An intrinsic (I type) amorphous silicon film having a thickness of 40 to 150 nm, for example 55 nm, is deposited by plasma CVD or low pressure CVD, and crystallized by a known crystallization method to form a polycrystalline silicon film 21. (FIG. 4A).
[0048]
The polycrystalline silicon film 21 is patterned by photolithography to be separated into islands, thereby forming the semiconductor layer 202 of the pixel TFT 200 and the semiconductor layers 302 and 303 of the driver TFTs 300 and 350, respectively (FIG. 4B).
[0049]
Next, a gate insulating film 120 for top gate covering the semiconductor layers 202, 302, and 303 is formed to a thickness of 10 to 100 nm. In this embodiment, a silicon oxynitride film having a thickness of 100 nm is formed by plasma CVD. In addition to the silicon oxynitride film, a silicon oxide film or a silicon nitride film can also be formed. Further, a multilayer film of these insulating films may be formed. In the pixel TFT 200, the gate insulating film 120 constitutes the lowermost layer of the interlayer insulating film (FIG. 4C).
[0050]
Next, the conductive film 22 constituting the gate electrodes of the driver TFTs 300 and 350 is formed. In this embodiment, an aluminum film to which a small amount of Sc is added is formed by sputtering to a thickness of 300 nm (FIG. 4D).
[0051]
Next, the conductive film 22 is patterned to form the gate electrodes 304 and 305 of the driver TFTs 300 and 350. Since aluminum is an anodizable material, a known anodizing treatment may be performed after patterning to form an anodized film around the gate electrode. By forming the anodic oxide film, the heat resistance of the gate electrodes 304 and 305 can be improved (FIG. 5A).
[0052]
Next, the semiconductor layers 202 and 302 are doped with n-type impurities by a known doping method. First, a photoresist mask 23 having openings in the semiconductor layers 202 and 302 and covering the channel formation region and the semiconductor layer 303 with the semiconductor layer 202 of the pixel TFT 200 is formed. Ion doping is used for doping, and phosphine is used as a doping gas.
[0053]
In this doping process, in the pixel TFT 200, the region 203 shielded by the photoresist mask 23 becomes a channel formation region. The regions 204 and 205 function as n-type source and drain regions. In the driver TFT 300, the region 306 shielded by the gate electrode 304 substantially maintains the intrinsic conductivity type and becomes a channel formation region. The regions 308 and 309 which are not shielded become n-type source regions and drain regions (FIG. 5B).
[0054]
Next, the resist mask 23 is peeled off, a resist mask 24 having an opening in the semiconductor layer 303 is newly formed, and a p-type impurity, for example, boron is doped into the semiconductor layer 303 by ion doping. As a result, p-type impurity regions 312 and 313 are formed. These regions 312 and 313 become a source region and a drain region of the driver TFT 350. After the doping process, the resist mask 24 is peeled off, and the doped impurities are activated by laser annealing or thermal annealing (FIG. 5C).
[0055]
Note that the mask 23 used in the doping step shown in FIG. 5B mainly functions to shield the channel formation region of the bottom gate type TFT 200. In order to form such a mask in a self-aligning manner, the method shown in FIG. 7 can be used. First, after the process shown in FIG. 5A, a resist 30 is applied to the entire surface.

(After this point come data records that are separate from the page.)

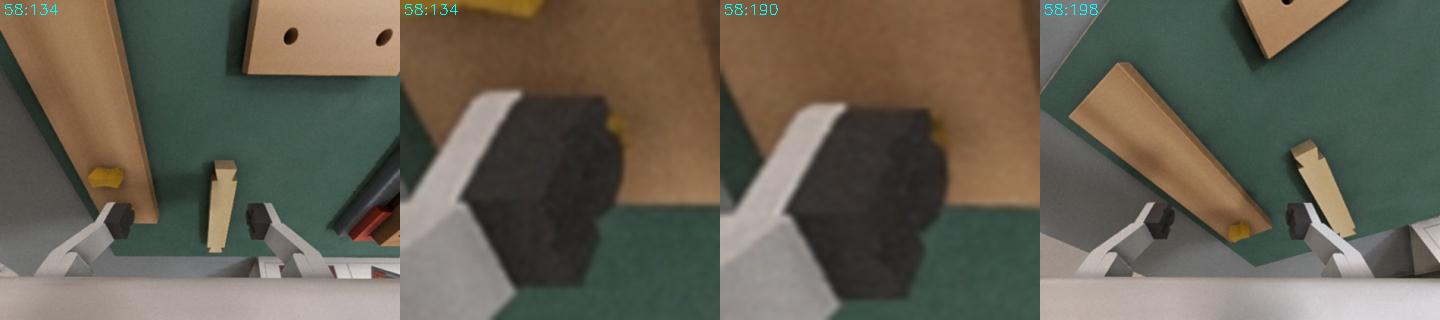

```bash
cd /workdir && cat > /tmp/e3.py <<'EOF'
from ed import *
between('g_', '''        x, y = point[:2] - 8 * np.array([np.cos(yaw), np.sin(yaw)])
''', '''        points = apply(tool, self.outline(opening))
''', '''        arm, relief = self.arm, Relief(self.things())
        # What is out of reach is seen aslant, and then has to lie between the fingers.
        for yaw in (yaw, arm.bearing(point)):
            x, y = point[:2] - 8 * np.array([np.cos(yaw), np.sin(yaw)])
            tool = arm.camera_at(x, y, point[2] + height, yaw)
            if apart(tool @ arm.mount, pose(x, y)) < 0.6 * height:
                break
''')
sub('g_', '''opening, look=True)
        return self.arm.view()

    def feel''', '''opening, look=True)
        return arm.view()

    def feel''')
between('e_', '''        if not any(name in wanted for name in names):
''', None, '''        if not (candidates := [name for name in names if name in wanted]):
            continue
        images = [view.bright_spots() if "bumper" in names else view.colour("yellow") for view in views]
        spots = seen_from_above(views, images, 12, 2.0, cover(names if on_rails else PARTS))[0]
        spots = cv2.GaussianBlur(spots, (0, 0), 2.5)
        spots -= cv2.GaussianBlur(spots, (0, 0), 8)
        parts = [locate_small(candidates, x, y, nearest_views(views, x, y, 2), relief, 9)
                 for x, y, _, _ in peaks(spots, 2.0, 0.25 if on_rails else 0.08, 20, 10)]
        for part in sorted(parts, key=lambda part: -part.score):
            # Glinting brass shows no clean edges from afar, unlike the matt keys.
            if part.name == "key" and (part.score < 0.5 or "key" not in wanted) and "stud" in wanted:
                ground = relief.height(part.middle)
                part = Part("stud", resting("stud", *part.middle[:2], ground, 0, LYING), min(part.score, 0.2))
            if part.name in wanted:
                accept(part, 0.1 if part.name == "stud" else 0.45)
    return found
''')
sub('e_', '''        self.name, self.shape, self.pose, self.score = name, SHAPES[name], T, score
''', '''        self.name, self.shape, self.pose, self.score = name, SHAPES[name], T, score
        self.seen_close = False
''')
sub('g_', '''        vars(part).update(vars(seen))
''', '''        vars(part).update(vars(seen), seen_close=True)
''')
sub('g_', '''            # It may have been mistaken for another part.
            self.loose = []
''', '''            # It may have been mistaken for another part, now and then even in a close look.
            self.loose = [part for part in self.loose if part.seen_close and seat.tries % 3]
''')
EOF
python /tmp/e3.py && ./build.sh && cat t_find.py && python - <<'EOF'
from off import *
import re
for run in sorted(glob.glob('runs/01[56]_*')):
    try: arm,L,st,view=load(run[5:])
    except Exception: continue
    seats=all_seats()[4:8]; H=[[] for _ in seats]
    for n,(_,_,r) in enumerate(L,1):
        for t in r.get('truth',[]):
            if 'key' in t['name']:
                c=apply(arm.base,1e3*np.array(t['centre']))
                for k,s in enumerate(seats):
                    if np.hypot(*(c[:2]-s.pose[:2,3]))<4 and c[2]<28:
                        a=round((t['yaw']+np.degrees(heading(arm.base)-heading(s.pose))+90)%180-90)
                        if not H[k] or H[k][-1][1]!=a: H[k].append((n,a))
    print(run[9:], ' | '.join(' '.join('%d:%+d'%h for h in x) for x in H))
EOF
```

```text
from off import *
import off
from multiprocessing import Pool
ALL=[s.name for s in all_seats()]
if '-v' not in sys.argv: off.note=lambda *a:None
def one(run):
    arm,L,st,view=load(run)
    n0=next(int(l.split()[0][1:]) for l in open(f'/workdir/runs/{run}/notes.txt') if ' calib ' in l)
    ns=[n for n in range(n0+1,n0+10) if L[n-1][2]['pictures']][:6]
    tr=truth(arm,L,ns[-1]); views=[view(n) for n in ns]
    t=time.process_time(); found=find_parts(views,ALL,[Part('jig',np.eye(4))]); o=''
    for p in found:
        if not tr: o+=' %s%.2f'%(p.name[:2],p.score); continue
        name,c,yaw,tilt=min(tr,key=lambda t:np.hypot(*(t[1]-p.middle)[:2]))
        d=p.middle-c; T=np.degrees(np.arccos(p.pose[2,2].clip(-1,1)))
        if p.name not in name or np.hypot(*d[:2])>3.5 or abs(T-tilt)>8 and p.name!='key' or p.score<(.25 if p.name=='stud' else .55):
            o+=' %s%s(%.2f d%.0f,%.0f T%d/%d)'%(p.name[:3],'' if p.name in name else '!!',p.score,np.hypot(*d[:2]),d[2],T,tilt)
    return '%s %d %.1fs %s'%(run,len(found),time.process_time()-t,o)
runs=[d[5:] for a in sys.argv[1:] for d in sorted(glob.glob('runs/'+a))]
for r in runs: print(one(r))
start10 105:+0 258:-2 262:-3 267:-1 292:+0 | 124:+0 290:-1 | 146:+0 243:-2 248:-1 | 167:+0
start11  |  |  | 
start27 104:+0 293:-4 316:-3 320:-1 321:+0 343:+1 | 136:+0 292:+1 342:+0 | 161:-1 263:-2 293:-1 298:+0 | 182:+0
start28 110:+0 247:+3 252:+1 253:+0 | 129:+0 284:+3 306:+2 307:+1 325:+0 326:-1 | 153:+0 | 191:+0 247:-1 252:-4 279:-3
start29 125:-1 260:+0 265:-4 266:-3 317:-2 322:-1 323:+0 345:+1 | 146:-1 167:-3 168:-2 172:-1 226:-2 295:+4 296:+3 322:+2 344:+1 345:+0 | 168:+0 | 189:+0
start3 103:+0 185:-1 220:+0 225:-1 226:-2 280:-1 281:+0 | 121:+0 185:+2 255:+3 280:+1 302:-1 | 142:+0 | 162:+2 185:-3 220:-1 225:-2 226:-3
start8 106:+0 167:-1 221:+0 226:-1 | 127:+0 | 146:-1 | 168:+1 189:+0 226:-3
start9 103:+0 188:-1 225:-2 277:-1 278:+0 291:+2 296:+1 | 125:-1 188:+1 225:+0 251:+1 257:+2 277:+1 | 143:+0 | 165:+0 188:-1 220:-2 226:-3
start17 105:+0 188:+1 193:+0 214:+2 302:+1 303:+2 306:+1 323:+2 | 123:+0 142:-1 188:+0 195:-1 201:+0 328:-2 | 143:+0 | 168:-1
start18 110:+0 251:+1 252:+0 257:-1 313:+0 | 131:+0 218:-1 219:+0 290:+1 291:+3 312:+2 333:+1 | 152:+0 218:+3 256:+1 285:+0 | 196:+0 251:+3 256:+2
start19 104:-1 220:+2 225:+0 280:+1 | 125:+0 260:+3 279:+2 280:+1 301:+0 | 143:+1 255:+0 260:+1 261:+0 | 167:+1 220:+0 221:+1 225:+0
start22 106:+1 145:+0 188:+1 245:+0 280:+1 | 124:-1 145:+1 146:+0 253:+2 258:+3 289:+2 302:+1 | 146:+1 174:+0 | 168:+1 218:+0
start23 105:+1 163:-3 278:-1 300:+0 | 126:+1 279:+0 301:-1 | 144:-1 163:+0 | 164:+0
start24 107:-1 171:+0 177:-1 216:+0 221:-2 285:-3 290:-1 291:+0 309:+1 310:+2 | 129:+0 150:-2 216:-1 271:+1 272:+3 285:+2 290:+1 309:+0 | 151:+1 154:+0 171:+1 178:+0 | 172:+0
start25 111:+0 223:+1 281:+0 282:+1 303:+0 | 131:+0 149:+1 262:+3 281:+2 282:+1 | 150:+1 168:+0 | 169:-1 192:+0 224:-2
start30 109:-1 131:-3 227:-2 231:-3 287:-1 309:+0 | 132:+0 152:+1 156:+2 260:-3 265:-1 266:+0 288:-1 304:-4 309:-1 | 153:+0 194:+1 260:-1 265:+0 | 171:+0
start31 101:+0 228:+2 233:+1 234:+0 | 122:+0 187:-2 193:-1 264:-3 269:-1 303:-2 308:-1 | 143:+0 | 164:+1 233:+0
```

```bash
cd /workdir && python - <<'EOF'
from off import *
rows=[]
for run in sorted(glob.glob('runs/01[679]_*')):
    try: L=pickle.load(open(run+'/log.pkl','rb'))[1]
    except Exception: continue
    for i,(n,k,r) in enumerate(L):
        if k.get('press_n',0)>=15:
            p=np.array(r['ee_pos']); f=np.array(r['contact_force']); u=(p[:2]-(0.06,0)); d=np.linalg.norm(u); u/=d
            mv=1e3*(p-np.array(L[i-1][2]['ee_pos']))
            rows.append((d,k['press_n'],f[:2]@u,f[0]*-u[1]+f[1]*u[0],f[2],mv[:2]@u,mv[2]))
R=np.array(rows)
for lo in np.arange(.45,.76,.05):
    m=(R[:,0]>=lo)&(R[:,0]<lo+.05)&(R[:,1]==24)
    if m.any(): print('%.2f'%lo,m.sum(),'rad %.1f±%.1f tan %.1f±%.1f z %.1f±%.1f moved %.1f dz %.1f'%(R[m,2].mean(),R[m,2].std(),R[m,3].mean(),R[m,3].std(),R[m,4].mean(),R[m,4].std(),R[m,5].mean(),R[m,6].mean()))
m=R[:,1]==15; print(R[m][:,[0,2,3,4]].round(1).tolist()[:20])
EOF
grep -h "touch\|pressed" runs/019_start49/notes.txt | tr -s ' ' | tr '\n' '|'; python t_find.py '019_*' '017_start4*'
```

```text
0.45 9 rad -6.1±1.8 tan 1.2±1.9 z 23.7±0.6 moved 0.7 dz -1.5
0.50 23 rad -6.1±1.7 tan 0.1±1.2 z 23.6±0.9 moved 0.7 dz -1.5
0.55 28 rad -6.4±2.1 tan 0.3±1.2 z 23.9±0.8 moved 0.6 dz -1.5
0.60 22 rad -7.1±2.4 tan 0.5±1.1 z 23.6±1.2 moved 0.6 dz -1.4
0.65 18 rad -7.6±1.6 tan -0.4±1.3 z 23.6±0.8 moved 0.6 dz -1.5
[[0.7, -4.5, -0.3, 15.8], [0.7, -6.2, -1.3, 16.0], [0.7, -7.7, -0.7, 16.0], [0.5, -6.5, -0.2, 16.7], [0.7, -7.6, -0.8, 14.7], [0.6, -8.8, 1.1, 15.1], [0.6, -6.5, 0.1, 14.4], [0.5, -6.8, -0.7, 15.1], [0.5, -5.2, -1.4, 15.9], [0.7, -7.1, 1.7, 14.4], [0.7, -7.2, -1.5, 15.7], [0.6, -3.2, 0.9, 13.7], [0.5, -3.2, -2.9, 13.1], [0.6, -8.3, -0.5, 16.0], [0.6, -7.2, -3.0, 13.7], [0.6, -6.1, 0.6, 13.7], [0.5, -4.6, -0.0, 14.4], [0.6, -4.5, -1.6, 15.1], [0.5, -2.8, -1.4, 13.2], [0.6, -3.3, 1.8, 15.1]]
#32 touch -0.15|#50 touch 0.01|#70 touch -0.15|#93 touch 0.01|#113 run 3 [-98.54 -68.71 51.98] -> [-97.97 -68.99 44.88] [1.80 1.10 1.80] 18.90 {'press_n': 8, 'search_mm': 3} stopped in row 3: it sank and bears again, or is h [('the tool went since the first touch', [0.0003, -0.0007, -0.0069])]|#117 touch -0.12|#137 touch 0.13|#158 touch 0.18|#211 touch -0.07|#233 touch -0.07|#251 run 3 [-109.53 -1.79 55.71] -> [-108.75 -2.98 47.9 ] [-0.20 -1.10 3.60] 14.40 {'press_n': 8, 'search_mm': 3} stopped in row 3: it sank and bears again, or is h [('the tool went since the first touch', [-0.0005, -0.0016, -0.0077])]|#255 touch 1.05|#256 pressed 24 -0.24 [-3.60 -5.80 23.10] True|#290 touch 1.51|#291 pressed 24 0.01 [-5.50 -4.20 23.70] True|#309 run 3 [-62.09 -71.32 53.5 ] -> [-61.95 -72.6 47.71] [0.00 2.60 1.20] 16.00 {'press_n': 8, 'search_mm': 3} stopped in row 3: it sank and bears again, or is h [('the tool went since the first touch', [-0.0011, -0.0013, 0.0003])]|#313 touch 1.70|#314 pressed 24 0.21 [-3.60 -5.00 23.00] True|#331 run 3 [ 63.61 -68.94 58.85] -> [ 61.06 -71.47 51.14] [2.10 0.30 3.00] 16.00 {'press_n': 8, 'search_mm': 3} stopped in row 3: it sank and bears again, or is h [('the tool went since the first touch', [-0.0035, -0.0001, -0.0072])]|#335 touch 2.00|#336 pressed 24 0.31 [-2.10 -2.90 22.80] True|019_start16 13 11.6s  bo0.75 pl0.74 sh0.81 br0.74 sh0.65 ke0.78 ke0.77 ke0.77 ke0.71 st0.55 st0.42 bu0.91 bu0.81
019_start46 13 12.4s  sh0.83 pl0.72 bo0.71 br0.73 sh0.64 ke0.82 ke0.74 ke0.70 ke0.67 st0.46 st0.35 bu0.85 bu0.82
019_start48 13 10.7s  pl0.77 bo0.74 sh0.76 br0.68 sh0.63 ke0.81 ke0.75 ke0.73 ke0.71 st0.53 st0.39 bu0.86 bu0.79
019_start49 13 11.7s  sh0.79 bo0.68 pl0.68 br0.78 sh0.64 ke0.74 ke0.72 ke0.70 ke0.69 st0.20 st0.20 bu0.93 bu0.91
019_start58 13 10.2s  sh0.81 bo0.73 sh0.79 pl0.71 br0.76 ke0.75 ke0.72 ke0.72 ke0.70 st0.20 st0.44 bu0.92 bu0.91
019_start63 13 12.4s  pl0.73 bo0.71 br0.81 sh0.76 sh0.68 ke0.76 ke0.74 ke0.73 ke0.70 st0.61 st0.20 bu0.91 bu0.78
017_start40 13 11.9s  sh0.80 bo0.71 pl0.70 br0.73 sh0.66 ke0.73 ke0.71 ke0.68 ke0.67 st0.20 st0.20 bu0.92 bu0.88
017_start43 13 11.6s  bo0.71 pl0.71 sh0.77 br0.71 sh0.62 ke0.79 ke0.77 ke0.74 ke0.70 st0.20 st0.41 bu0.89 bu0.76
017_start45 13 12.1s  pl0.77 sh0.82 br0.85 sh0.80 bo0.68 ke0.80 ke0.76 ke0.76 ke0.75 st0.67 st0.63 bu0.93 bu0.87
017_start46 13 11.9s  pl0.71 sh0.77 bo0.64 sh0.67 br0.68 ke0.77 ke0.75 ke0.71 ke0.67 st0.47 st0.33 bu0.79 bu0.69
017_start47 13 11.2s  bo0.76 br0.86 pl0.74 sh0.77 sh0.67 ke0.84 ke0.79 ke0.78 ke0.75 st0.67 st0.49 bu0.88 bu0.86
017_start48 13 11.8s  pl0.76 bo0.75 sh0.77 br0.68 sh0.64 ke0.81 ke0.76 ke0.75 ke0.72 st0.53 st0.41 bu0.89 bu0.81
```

Then, laser light is irradiated from the back surface of the substrate 100 to expose the resist 30 (FIG. 7A).
[0056]
Then, since the gate electrodes 202, 303, and 304 function as a mask, a portion that is not irradiated with laser light remains after development, and a mask 31 that covers the channel formation region of the bottom gate type TFT 200 is formed in a self-aligned manner. Using this mask 31, phosphorus is doped to form n-type impurity regions 204, 205, 310, and 311. In this case, phosphorus is also added to the semiconductor layer 303, so that n-type impurity regions 310 and 311 are formed (FIG. 7B).
[0057]
Therefore, in the boron doping step shown in FIG. 5C, the dose must be set so that the conductivity type of the n-type impurity regions 310 and 311 is inverted to the p-type.
[0058]
In addition, although the ion doping method is used in the doping step of FIG. 5B, the mask 23 becomes unnecessary by using the laser doping method. In the case of an ion doping method, laser light is irradiated from the back surface of the substrate 100 in an atmosphere containing activated phosphorus.
[0059]
Then, in the semiconductor layer of the TFT 200, the region where the laser beam is blocked by the gate electrode 201 is not doped with dopant, so that n-type impurity regions 204 and 205 are formed in a self-aligned manner, and the conductivity of the region 203 is increased. Is true.
[0060]
On the other hand, in the semiconductor layers of the TFTs 300 and 350, the region where the dopant contacts is limited by the gate electrodes 304 and 305, so that n-type impurity regions 308 to 311 are formed in a self-aligned manner as shown in FIG. . Therefore, in the boron doping step shown in FIG. 5C, the dose must be set so that the conductivity type of the n-type impurity regions 310 and 11 is inverted to the p-type.
[0061]
After activating the impurity doped in the semiconductor layer, a silicon oxide film having a thickness of 600 nm is formed as a first interlayer insulating film 130 by a plasma CVD method (FIG. 6A).
[0062]
Next, the first interlayer insulating film 130 and the gate insulating film 120 are etched, and contact holes 206, 207, 314 to 318 reaching the source / drain regions 204, 205, and 308 to 311 of the TFTs 200, 300, and 350, respectively. Then, contact holes 320 and 321 reaching the gate electrodes 304 and 305 of the driver TFTs 300 and 350 are formed (FIG. 6B).
[0063]
Next, a 100 nm titanium film, a 300 nm aluminum film, and a 100 nm titanium film are continuously formed by sputtering and patterned to form electrodes 208, 209, and 322 to 326. Thus, the TFTs 200, 300, and 350 are completed (FIG. 6C).
[0064]
Next, a pixel electrode connected to the pixel TFT 200 is manufactured. First, as shown in FIG. 1, a second interlayer insulating film 140 covering these electrodes 208, 209, and 322 to 326 is formed of an acrylic film having a thickness of 1 μm. A resin film of acrylic or the like is suitable as a base on which a pixel electrode is formed because a flat surface can be obtained by canceling the unevenness of the base. As the interlayer insulating film 140, an organic resin material such as acrylic, polyamide, or polyimide amide can be used in addition to polyimide. Among organic resin materials, acrylic is the cheapest. In addition, an inorganic insulating material of silicon nitride, silicon oxide, or silicon nitride oxide film can be used for the interlayer insulating film 140. Alternatively, a laminate of an inorganic material and an organic resin material can be used.
[0065]
Next, a titanium film having a thickness of 150 to 250 nm, for example, 200 nm is formed on the second interlayer insulating film 140 by sputtering and patterned to form a light shielding film 210 that covers the semiconductor layer of the pixel TFT 200. Next, a third interlayer insulating film 150 made of acrylic having a thickness of 0.5 μm is formed on the entire substrate so as to cover the light shielding film 210.
[0066]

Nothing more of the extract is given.